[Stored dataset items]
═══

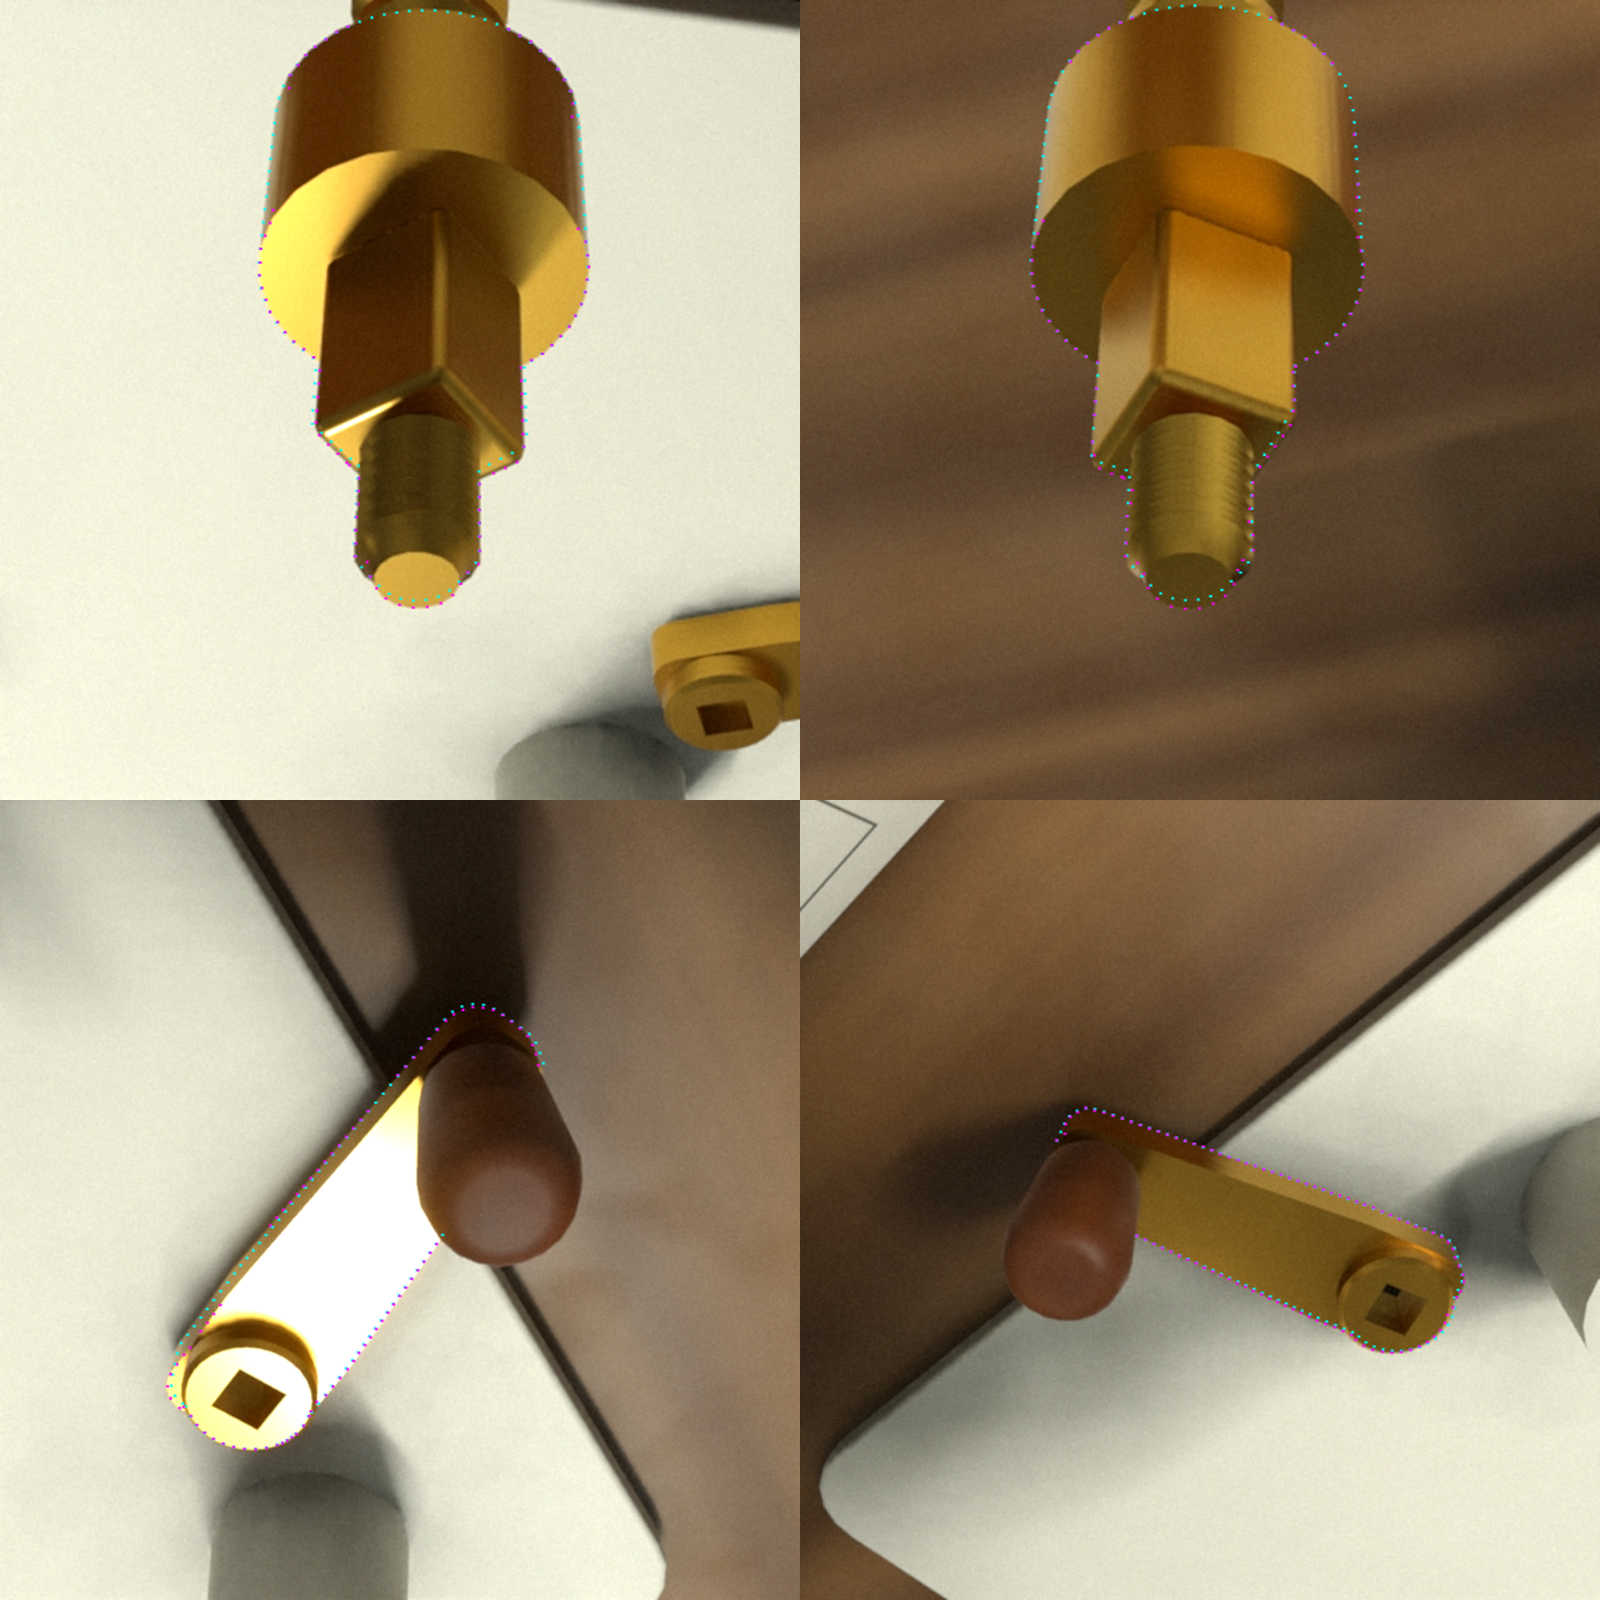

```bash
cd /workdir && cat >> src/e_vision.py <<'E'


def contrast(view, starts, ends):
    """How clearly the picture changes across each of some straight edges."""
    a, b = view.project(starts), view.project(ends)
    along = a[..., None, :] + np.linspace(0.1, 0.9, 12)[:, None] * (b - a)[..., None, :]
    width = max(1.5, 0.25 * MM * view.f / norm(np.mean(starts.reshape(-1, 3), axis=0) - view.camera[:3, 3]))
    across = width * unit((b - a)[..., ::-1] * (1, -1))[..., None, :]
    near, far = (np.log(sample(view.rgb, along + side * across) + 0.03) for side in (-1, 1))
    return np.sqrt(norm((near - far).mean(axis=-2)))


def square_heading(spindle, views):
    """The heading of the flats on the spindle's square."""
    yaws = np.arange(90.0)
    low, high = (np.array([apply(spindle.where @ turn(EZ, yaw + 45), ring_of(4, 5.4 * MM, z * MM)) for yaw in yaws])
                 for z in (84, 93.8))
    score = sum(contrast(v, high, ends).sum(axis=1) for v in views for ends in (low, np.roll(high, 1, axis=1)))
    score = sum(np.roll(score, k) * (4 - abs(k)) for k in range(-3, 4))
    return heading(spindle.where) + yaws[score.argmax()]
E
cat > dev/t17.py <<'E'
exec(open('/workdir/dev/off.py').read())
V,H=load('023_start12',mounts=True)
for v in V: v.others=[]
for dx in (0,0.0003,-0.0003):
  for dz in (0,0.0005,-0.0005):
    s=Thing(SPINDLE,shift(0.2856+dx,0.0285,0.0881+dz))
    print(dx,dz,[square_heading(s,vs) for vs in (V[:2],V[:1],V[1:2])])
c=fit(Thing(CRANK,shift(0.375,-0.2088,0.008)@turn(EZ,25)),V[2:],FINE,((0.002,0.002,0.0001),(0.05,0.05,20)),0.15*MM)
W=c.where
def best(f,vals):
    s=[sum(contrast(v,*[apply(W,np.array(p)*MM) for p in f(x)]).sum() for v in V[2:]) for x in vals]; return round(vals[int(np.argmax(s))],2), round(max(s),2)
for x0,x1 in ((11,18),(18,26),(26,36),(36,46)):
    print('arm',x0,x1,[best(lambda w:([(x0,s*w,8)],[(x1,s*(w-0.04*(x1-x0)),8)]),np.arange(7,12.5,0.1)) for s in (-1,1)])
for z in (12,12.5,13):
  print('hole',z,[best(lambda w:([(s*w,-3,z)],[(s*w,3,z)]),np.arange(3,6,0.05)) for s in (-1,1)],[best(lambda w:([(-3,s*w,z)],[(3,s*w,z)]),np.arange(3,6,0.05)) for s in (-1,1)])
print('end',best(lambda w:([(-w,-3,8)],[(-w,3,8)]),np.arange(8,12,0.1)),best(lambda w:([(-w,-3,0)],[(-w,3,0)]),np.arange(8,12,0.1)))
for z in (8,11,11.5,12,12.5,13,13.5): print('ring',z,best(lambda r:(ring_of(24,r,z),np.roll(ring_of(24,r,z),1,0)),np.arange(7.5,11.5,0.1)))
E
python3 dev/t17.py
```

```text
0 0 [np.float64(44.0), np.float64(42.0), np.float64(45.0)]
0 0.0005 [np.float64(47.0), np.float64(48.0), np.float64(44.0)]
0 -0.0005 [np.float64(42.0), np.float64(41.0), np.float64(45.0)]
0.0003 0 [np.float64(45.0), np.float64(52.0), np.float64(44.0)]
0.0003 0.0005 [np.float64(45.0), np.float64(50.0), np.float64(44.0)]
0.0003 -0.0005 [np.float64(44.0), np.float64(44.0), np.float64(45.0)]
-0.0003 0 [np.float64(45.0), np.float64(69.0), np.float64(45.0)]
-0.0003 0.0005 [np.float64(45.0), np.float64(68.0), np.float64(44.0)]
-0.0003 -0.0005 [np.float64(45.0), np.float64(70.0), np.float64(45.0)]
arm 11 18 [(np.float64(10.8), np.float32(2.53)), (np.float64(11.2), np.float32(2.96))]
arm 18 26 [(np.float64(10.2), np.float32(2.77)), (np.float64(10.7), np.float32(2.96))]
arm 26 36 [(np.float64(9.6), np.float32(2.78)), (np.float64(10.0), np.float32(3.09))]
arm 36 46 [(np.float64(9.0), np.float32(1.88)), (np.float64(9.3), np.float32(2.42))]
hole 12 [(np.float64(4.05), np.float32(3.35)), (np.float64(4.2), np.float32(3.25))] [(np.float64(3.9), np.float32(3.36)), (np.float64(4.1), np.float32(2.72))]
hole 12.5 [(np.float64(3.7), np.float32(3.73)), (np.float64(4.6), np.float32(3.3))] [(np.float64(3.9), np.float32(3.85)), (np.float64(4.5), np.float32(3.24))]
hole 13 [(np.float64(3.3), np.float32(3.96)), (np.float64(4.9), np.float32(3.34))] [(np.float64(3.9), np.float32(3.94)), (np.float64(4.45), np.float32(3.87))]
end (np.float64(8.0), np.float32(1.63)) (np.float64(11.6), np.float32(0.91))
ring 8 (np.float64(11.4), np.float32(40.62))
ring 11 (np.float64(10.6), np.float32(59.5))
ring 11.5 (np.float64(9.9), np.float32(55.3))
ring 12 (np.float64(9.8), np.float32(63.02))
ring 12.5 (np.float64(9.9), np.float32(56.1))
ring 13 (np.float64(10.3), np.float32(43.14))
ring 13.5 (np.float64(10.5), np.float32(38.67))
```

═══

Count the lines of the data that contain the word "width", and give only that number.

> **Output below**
2